L’effet de pompage de la lumière a été étudié plan par plan car il était parfois voulu (pour imiter la lumière d’une bougie vacillante) et a été introduit en cours de tournage par René Clément. Mais parfois ce pompage était accidentel et le résultat des éclairages vacillants provoqués par des variations d'intensité liées à l'instabilité du courant électrique.



Le son

Jean Cocteau parle également du son dans son Journal, laissant des indices sur les bruitages, les difficultés d’enregistrement sonore et l’orientation (peu habituelle) de la partition musicale. Le positif son de 1995 a été tiré de manière continue après plusieurs tests jouant sur la lumière de tirage et la qualité du développement. Les tests de numérisation chez LE Diapason ont établi que le tirage d’un nouvel élément n’était pas nécessaire. Cette piste audio a été intégralement numérisée chez LE Diapason. Puis la conformation de la piste audio a été faite en prenant la reconstruction finale du film intégrant toutes les images manquantes comme référence.

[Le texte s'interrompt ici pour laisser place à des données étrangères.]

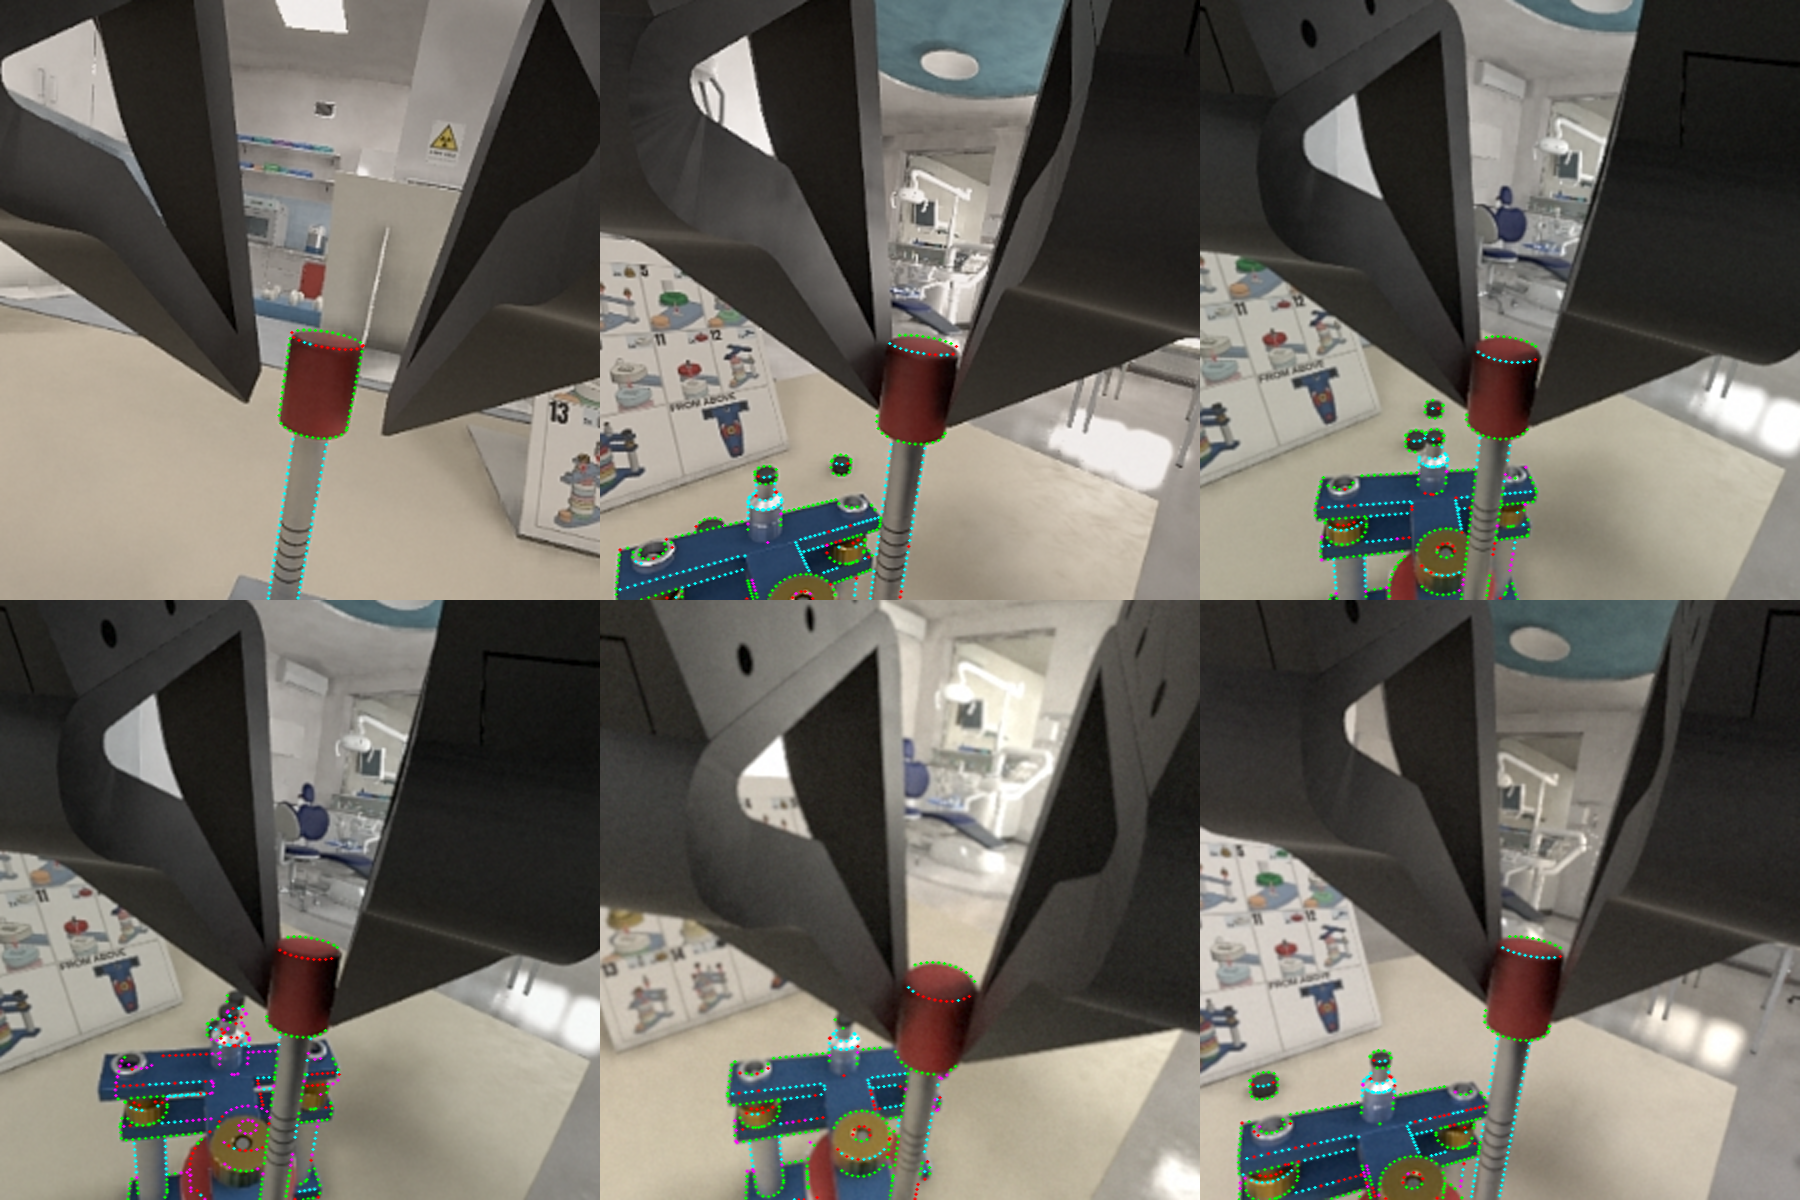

Cette conformation laisse deux petites séquences audio sans images correspondantes. Le son de ces scènes, décrites dans le scénario original mais ne figurant pas dans le montage final du négatif, a été sauvegardé.
L'audio a été restauré en limitant les montées de souffle intempestives, tout en conservant un certain niveau de souffle tout au long du film pour garder ses qualités sonores d’origine. Les plops et les craquements ont été supprimés. Les textures de son ont été équilibrées afin que les voix et les musiques conservent un timbre riche en harmoniques, cohérent avec l'époque du film. Un mastering spécifique a été effectué pour la projection sur grand écran, que ce soit au travers d'une copie numérique (DCP) ou d'une nouvelle copie 35mm pour que le son du film soit adapté aux systèmes d'écoutes présents dans les salles actuelles.